If Rose Thomas were in my high school civics class, I’d give her an A.

Thomas is the student council president of Bexley High School in Columbus, Ohio, and a leader of a planned student walkout to protest gun violence in schools. Those who walk out of their classes at Bexley will serve an hour-long detention, the school’s standard penalty for cutting class. But they’re not upset about it. Thomas and her fellow protesters wisely acknowledge that their act of civil disobedience has no point without a punishment, and the district can’t show favoritism for one viewpoint or issue. If Bexley’s principal “doesn’t punish the demonstrators supporting Parkland, ‘he has to [allow] it for every cause,’ ” Thomas explained to The Columbus Dispatch.

If every student had such a solid grasp of the tensions between rights and responsibilities, and an equally clear-eyed view of the moral authority undergirding protest and activism, I’d stop worrying about civics education and retire happily.

Student civic engagement is to be encouraged, even celebrated, but that doesn’t mean it must meet with official approval. Indeed, it is essential that it does not. If students have permission to walk out, it’s no longer student activism at all. It’s a field trip. And that’s part of the teachable moment, too. The message to students should be clear: If this issue is important to you, then it’s worth the consequence. Otherwise, you’re not protesting gun violence, you’re boycotting chemistry class. By its very nature, an act of civil disobedience means the protester refuses to comply with rule, norms, and expectations. Permission, by definition, restores the element of compliance, robbing the protest of any meaning.

In the days since the protests were first announced and organized, schools have wrestled with how to handle the anticipated 17-minute walkout, one minute for each victim killed in the Parkland shooting. Some — unwisely, in my opinion — have overtly said they support staff and students who are protesting; others have announced that no disciplinary action will be taken, which is de facto approval. From a civics education standpoint, however, the best thing schools can do to validate the walkout as authentic student activism is to make it clear that all school discipline standards will be enforced. Then let students decide whether their cause is worth the price, or just an excuse to skip class.

There is no doubt that schools are well within their legal rights to hold students accountable for walking out to protest. Students don’t lose their First Amendment rights during the school day, but courts have generally recognized limits to the exercise of free speech when it “materially and substantially interferes” with the functioning of a school. A mass walkout meets the test, as the American Civil Liberties Union has acknowledged, even as it has cautioned schools not to punish students excessively for participating in the demonstration.

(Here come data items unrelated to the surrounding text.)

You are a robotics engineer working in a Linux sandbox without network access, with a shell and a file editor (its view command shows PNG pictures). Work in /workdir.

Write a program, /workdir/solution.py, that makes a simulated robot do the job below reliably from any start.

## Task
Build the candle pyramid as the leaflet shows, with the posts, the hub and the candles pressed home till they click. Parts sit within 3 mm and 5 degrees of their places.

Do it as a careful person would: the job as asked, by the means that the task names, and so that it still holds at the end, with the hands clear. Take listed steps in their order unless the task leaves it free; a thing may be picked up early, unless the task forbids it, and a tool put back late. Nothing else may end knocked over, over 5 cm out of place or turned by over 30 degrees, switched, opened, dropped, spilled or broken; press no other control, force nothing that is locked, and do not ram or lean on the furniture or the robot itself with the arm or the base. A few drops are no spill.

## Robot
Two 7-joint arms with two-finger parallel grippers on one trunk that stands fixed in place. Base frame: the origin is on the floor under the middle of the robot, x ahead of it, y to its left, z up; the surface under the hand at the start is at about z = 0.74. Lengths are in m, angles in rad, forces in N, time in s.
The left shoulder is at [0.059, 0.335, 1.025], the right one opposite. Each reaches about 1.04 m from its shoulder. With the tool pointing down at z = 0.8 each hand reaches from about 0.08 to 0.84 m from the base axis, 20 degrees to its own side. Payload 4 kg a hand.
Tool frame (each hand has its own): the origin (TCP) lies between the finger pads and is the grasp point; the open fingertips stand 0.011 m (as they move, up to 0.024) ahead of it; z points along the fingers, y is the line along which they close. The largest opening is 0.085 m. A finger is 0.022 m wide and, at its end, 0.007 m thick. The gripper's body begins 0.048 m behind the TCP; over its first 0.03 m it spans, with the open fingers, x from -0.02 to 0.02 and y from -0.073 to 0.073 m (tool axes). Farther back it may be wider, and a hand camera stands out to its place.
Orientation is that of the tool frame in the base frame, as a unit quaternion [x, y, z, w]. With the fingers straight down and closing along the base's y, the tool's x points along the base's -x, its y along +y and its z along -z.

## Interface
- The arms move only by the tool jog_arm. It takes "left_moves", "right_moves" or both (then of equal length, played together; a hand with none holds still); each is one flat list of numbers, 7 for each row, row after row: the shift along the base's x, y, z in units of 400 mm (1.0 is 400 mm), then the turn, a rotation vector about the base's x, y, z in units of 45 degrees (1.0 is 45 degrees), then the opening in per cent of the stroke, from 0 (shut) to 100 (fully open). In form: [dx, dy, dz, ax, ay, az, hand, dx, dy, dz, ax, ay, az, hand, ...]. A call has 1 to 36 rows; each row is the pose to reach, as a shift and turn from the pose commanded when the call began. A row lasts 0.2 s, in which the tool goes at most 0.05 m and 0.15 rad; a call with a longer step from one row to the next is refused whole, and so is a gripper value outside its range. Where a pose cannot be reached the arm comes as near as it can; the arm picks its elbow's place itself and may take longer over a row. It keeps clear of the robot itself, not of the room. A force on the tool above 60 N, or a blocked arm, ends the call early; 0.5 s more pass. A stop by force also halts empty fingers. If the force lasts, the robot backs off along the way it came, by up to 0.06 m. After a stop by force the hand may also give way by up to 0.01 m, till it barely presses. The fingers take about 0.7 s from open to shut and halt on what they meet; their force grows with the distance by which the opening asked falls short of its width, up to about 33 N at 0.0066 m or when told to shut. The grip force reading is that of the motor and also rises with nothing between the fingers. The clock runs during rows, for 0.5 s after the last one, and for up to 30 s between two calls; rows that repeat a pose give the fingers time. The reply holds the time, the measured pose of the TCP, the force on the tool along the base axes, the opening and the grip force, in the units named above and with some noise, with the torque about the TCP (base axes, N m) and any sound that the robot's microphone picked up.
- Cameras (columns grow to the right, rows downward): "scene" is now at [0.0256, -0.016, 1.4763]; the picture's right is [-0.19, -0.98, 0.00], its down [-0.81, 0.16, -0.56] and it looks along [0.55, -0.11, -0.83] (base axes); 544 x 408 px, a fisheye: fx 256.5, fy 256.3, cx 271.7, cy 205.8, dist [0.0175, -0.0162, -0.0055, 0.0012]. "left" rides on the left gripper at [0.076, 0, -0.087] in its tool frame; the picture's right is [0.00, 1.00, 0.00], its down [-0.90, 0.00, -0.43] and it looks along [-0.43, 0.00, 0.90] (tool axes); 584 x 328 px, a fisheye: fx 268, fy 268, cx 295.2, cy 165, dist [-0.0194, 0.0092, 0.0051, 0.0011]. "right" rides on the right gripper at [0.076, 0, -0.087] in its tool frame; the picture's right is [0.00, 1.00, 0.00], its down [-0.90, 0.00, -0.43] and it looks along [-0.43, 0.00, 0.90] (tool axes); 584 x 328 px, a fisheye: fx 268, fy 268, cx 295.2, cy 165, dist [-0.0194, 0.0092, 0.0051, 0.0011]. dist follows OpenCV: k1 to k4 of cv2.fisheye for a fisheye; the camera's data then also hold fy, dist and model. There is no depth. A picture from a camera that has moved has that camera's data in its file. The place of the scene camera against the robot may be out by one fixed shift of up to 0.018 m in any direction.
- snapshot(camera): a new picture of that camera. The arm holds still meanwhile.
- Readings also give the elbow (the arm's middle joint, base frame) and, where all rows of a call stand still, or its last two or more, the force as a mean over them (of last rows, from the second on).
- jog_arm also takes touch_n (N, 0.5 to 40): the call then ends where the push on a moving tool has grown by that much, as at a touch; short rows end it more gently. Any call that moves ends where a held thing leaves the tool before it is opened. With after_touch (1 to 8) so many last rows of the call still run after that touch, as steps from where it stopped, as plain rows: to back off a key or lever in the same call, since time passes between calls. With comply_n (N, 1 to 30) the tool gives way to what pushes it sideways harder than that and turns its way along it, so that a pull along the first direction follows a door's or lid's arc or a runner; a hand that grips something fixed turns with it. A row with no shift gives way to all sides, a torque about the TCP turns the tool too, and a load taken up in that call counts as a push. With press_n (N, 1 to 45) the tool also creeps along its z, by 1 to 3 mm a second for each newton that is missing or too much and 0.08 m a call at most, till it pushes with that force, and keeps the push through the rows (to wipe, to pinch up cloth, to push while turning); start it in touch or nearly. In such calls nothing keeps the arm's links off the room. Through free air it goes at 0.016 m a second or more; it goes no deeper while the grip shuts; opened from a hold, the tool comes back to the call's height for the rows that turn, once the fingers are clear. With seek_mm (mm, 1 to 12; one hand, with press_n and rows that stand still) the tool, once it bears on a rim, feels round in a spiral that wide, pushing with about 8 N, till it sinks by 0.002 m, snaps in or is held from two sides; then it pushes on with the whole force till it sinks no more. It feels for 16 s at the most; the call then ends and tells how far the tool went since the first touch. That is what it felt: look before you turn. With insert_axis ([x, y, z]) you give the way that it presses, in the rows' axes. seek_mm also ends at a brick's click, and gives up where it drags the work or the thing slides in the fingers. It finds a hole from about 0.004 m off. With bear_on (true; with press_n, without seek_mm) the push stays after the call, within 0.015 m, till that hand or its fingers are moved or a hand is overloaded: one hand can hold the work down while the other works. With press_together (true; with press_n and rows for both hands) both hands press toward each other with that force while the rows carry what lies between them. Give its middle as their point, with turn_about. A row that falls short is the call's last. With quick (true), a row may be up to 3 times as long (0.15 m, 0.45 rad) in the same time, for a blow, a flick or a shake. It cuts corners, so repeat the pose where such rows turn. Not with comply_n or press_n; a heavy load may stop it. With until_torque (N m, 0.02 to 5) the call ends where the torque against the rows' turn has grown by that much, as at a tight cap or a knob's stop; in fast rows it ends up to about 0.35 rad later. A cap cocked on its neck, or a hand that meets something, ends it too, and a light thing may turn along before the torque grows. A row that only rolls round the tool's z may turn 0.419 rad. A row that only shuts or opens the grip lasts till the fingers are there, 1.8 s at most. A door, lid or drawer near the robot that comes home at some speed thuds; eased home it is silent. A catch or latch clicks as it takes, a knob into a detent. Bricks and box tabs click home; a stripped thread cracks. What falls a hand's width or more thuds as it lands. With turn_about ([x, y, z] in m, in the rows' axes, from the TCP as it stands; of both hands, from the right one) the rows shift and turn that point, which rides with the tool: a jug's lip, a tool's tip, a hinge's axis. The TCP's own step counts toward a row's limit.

Schools that refuse to enforce standard discipline over the Parkland protest may regret it down the road. The vast majority of schools are publicly financed and government-run. If school officials grant students permission to walk out to protest gun violence (a refusal to enforce disciplinary norms is tantamount to official approval), they must also not punish those who disrupt learning to protest in favor of gun rights, or for or against abortion, police violence, or any conceivable political cause. This includes viewpoints many in a school community might deem repellent. Thus, the only sane policy on the Parkland protest is an aggressively neutral stance — with consequences.

As someone who is deeply concerned about the role of our schools in preparing young people for citizenship, I expect to be cheered by Wednesday’s display of student activism, regardless of whether I agree with its political agenda. But as a civics teacher, my message to students would be that the courage of your convictions carries a price. If your cause is just, you should pay it with honor and dignity.

Just ask Rose Thomas.

Robert Pondiscio is a senior fellow at the Thomas B. Fordham Institute. He is also a senior adviser to Democracy Prep Public Schools in Harlem, New York. He writes and speaks extensively on education and education-reform issues, with an emphasis on literacy, curriculum, teaching, and urban education.